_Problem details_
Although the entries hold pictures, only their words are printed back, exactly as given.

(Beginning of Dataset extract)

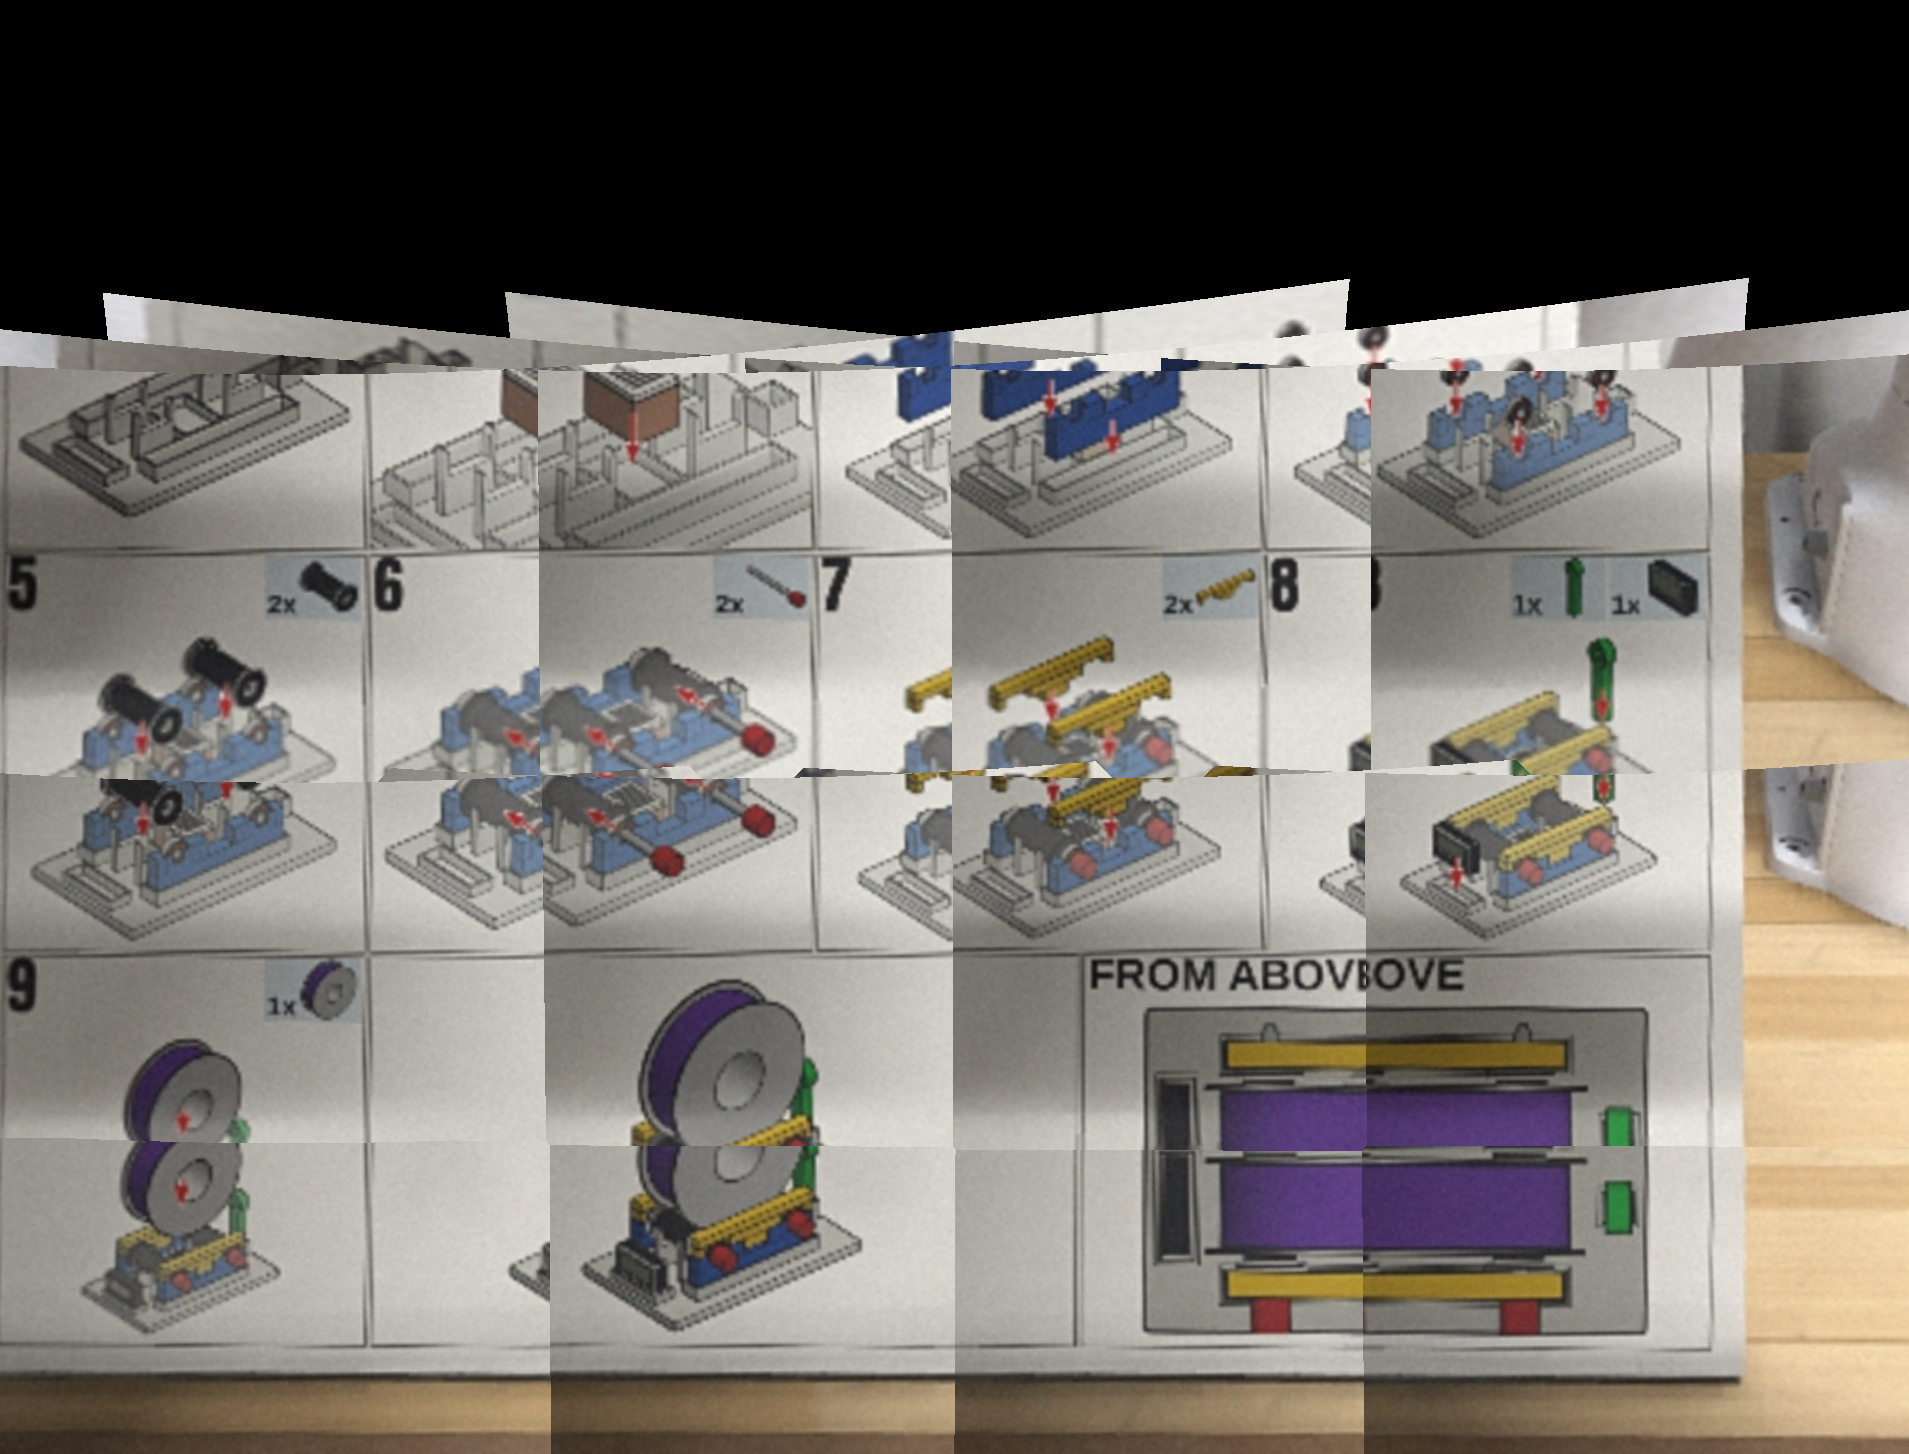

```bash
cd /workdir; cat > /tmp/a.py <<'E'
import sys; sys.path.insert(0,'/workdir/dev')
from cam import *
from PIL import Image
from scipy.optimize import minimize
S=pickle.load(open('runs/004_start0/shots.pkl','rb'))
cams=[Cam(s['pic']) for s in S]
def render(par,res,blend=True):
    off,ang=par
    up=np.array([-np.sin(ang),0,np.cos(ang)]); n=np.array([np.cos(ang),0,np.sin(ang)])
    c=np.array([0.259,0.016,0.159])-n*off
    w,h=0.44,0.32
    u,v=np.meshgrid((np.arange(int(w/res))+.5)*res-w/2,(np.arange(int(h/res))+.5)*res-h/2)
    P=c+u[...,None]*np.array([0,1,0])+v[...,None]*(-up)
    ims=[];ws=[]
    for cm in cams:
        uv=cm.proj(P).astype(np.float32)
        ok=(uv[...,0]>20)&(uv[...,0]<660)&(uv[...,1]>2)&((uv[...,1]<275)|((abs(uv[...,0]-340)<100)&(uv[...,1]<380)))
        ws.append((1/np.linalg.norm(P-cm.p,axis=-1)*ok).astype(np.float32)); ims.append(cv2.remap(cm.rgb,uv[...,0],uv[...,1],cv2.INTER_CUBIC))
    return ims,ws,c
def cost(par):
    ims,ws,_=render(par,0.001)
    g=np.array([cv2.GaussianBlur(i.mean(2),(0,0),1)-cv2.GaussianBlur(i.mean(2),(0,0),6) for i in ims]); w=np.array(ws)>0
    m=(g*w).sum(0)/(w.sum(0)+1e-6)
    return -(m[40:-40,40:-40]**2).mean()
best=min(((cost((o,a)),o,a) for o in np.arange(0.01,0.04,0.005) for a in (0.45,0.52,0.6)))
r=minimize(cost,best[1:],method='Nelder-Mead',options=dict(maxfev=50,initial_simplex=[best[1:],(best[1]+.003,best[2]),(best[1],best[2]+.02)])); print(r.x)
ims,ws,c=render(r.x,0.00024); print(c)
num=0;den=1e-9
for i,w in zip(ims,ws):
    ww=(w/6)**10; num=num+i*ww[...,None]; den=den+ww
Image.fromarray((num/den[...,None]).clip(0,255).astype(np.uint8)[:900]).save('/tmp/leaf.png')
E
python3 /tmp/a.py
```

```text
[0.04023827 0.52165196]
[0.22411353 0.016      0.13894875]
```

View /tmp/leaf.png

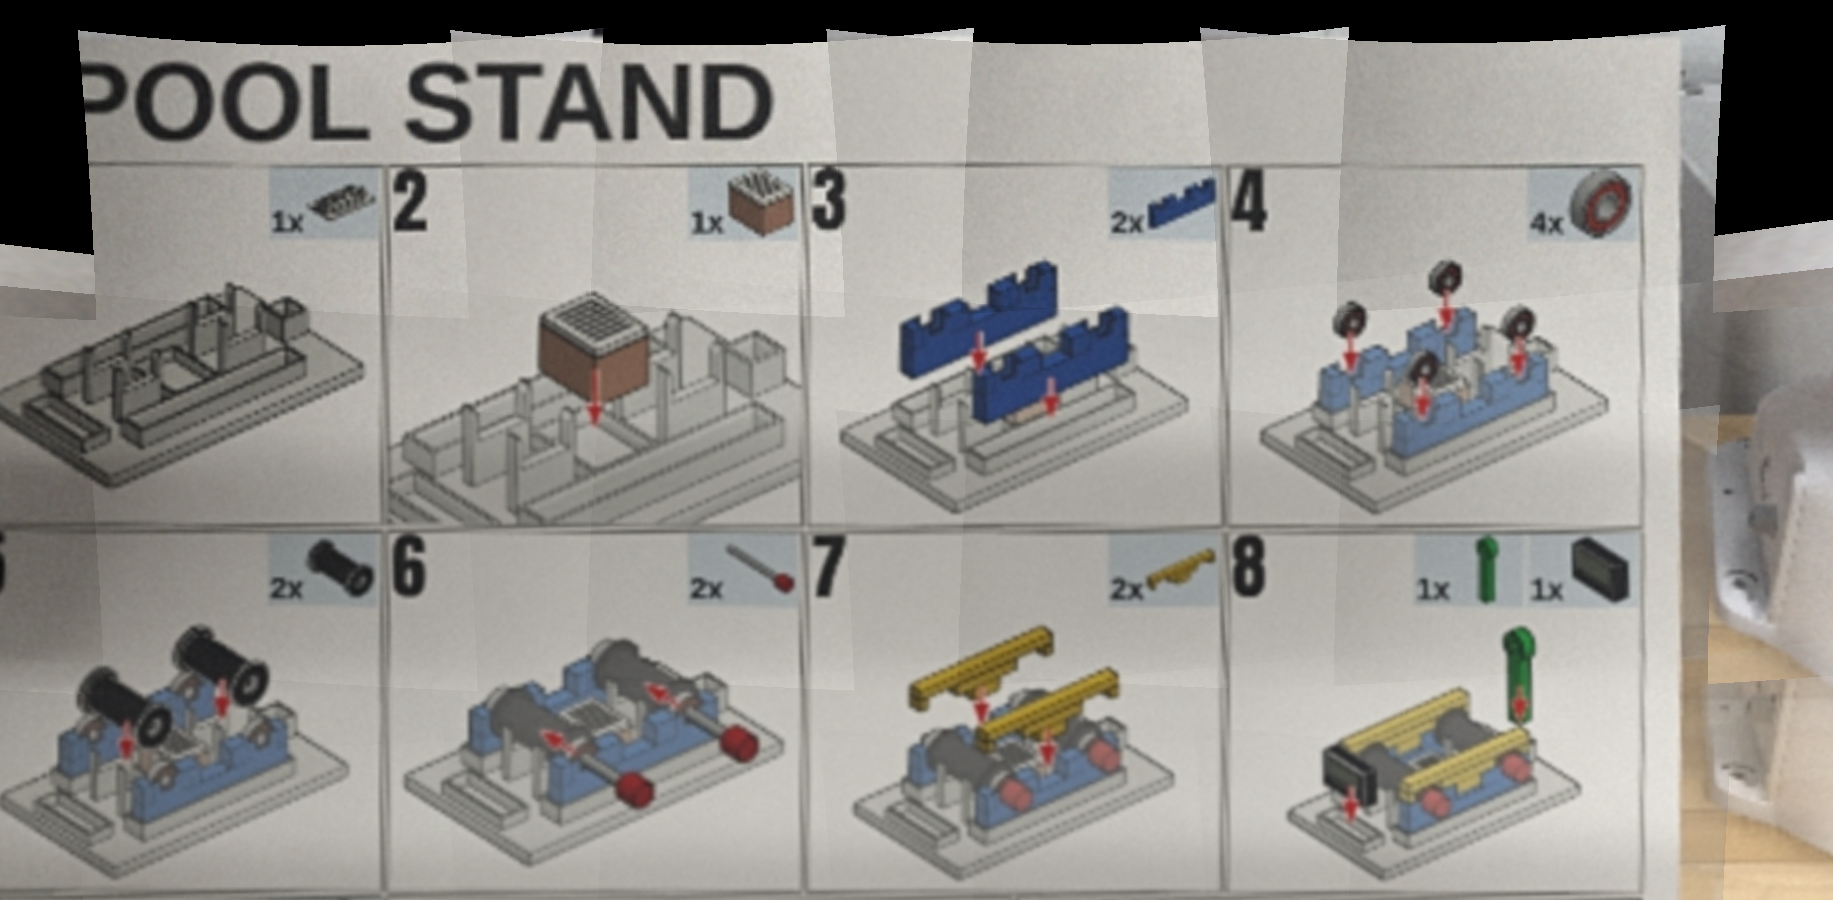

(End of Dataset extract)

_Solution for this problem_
```bash
cd /workdir; cat > /tmp/a.py <<'E'
import sys; sys.path.insert(0,'/workdir/dev')
from cam import *
from PIL import Image
from scipy.optimize import minimize
S=pickle.load(open('runs/004_start0/shots.pkl','rb'))
cams=[Cam(s['pic']) for s in S]
def render(par,res,blend=True):
    off,ang=par
    up=np.array([-np.sin(ang),0,np.cos(ang)]); n=np.array([np.cos(ang),0,np.sin(ang)])
    c=np.array([0.259,0.016,0.159])-n*off
    w,h=0.44,0.32
    u,v=np.meshgrid((np.arange(int(w/res))+.5)*res-w/2,(np.arange(int(h/res))+.5)*res-h/2)
    P=c+u[...,None]*np.array([0,1,0])+v[...,None]*(-up)
    ims=[];ws=[]
    for cm in cams:
        uv=cm.proj(P).astype(np.float32)
        ok=(uv[...,0]>20)&(uv[...,0]<660)&(uv[...,1]>2)&((uv[...,1]<275)|((abs(uv[...,0]-340)<100)&(uv[...,1]<380)))
        ws.append((1/np.linalg.norm(P-cm.p,axis=-1)*ok).astype(np.float32)); ims.append(cv2.remap(cm.rgb,uv[...,0],uv[...,1],cv2.INTER_CUBIC))
    return ims,ws,c
def cost(par):
    ims,ws,_=render(par,0.001)
    g=np.array([cv2.GaussianBlur(i.mean(2),(0,0),1)-cv2.GaussianBlur(i.mean(2),(0,0),6) for i in ims]); w=np.array(ws)>0
    m=(g*w).sum(0)/(w.sum(0)+1e-6)
    return -(m[40:-40,40:-40]**2).mean()
best=min(((cost((o,a)),o,a) for o in np.arange(0.01,0.04,0.005) for a in (0.45,0.52,0.6)))
r=minimize(cost,best[1:],method='Nelder-Mead',options=dict(maxfev=50,initial_simplex=[best[1:],(best[1]+.003,best[2]),(best[1],best[2]+.02)])); print(r.x)
ims,ws,c=render(r.x,0.00024); print(c)
num=0;den=1e-9
for i,w in zip(ims,ws):
    ww=(w/6)**10; num=num+i*ww[...,None]; den=den+ww
Image.fromarray((num/den[...,None]).clip(0,255).astype(np.uint8)[:900]).save('/tmp/leaf.png')
E
python3 /tmp/a.py
```

```text
[0.04023827 0.52165196]
[0.22411353 0.016      0.13894875]
```

View /tmp/leaf.png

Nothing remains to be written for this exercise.